Take for instance the sheer number of times she has gone before the Supreme Court of Canada for the Attorney General. Considering that every case which goes before the Supreme Court is precedent setting, her 15 appearances as lead counsel, and part of litigation teams, are remarkable.

“It’s a privilege to appear before the Supreme Court. You really feel a sense of accomplishment and I think that every litigator should aspire to do so….When I was growing up in Tellippalai I would never have imagined that I would be lead counsel for the Ontario Attorney General one day. Geographically it was a long distance covered, but metaphorically as well.”
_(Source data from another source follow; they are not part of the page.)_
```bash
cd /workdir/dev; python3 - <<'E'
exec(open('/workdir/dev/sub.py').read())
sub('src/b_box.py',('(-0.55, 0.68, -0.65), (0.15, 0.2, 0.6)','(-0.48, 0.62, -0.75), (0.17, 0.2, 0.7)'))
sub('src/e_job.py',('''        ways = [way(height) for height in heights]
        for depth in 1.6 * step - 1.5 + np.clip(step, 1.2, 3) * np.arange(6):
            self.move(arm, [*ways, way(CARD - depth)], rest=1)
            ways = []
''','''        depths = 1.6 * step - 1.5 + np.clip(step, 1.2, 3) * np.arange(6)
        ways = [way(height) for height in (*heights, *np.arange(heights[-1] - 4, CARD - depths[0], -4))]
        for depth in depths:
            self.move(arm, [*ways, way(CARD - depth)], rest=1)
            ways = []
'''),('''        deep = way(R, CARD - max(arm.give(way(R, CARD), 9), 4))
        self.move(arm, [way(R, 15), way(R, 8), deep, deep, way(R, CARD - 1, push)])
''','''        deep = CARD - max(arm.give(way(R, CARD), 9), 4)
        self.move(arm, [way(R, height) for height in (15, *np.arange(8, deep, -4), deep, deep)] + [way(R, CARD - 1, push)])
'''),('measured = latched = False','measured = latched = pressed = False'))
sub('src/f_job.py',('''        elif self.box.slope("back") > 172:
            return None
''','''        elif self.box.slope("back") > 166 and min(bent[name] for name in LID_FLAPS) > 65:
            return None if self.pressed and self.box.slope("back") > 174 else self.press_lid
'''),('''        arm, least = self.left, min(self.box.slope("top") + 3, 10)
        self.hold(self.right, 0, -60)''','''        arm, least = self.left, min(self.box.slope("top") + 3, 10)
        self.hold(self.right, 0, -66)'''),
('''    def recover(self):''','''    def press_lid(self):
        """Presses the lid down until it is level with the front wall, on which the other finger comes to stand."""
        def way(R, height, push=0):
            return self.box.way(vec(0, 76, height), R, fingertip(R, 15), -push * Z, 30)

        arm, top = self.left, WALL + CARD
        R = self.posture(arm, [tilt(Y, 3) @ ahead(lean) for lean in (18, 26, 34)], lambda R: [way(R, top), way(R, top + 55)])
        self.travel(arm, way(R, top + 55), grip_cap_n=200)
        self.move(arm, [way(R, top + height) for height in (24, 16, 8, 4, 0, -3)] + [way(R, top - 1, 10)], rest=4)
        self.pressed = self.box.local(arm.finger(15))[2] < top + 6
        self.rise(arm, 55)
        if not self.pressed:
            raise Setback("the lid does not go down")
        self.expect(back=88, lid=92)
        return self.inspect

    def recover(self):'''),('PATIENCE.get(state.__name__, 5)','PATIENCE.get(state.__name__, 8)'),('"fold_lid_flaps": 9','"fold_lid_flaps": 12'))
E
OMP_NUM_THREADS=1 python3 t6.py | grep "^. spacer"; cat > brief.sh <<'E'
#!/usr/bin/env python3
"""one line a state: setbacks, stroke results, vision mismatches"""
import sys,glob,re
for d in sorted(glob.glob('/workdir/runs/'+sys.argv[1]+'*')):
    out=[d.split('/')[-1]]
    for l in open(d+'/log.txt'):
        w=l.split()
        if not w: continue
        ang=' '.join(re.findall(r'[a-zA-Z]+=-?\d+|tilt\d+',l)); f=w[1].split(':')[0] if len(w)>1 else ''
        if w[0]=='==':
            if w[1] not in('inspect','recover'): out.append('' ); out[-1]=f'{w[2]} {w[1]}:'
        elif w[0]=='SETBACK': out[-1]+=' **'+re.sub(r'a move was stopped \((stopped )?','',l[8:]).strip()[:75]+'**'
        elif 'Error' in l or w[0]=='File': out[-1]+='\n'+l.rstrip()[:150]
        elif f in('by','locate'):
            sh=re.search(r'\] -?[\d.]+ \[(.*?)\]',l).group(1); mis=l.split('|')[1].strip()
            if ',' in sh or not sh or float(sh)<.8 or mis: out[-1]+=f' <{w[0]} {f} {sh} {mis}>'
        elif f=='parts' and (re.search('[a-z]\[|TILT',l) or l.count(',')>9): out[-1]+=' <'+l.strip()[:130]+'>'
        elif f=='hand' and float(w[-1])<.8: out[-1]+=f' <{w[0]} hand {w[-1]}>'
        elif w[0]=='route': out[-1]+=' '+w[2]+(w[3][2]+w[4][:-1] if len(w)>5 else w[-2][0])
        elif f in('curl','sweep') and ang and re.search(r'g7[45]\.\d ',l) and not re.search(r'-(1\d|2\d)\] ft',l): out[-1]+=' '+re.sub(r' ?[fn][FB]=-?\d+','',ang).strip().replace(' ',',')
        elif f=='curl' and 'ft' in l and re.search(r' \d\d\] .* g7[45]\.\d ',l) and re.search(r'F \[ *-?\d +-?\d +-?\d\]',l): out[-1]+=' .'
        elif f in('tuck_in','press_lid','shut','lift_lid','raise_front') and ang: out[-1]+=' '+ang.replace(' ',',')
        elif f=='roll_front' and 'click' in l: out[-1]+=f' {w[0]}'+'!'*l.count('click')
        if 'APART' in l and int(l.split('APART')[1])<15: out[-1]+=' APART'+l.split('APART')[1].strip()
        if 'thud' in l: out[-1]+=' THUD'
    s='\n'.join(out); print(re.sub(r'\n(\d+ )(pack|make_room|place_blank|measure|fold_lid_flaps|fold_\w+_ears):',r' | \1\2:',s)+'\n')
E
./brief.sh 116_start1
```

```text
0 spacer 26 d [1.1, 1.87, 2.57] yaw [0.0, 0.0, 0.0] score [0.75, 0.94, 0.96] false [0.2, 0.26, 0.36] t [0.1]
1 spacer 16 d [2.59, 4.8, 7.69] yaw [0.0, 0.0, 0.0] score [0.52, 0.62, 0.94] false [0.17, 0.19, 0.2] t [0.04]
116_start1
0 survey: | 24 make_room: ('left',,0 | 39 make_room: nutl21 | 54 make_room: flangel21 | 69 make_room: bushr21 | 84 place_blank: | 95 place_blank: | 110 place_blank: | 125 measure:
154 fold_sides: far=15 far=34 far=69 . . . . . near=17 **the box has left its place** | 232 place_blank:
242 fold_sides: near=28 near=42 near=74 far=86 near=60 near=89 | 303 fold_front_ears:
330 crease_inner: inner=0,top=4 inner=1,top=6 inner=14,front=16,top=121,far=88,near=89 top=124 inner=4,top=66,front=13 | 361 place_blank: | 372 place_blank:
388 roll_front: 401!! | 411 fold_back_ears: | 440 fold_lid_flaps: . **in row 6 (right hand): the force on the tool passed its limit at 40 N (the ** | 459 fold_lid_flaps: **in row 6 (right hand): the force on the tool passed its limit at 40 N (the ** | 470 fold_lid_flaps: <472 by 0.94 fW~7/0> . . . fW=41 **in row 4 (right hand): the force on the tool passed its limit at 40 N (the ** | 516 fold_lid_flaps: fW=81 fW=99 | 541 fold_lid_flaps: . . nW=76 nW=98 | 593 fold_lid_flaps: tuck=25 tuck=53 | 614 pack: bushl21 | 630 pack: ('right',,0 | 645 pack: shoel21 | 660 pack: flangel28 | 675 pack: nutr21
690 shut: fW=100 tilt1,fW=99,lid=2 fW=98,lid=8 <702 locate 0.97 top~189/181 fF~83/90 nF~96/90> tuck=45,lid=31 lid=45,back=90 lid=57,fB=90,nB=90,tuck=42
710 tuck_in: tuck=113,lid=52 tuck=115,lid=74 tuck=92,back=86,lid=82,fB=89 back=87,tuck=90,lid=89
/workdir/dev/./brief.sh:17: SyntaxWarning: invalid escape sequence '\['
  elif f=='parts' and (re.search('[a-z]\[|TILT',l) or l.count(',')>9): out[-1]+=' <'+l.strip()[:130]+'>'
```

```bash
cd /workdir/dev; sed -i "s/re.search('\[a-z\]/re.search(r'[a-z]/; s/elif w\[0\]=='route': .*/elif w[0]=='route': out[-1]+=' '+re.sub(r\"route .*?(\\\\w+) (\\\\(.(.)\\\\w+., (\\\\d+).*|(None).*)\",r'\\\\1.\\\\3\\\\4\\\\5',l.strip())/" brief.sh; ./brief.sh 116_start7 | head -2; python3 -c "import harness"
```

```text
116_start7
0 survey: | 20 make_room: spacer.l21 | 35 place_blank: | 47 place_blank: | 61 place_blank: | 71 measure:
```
So where does this journey take Malliha next? Having concluded the extraordinarily demanding role of Assistant Deputy Attorney General, after a nearly nine year term, she has increasingly been shifting gears to areas she has long since wanted to contribute to.

“I’ve had to take tough, tough cases and turn them around. It’s a skill that you are taught. And I’d like to use that for the benefit of my community. The change in career, and shift in pace, has given me time to reflect on how I can now make a meaningful contribution.”

Through her passion for advocacy Malliha is looking to focus increasingly on human rights issues, the refugee crisis, the international criminal justice sphere, and ways in which these issues are experienced in Canada.

She also plans on continuing to find ways to help young lawyers see beyond themselves, to what they can contribute on a larger scale.

 “If I manage to do 2 things than I’d consider my career a success - to open the door for more racialized people to see that they too can aspire to these positions; And to bring different perspectives, through my understanding of minority rights, to every role I take on.”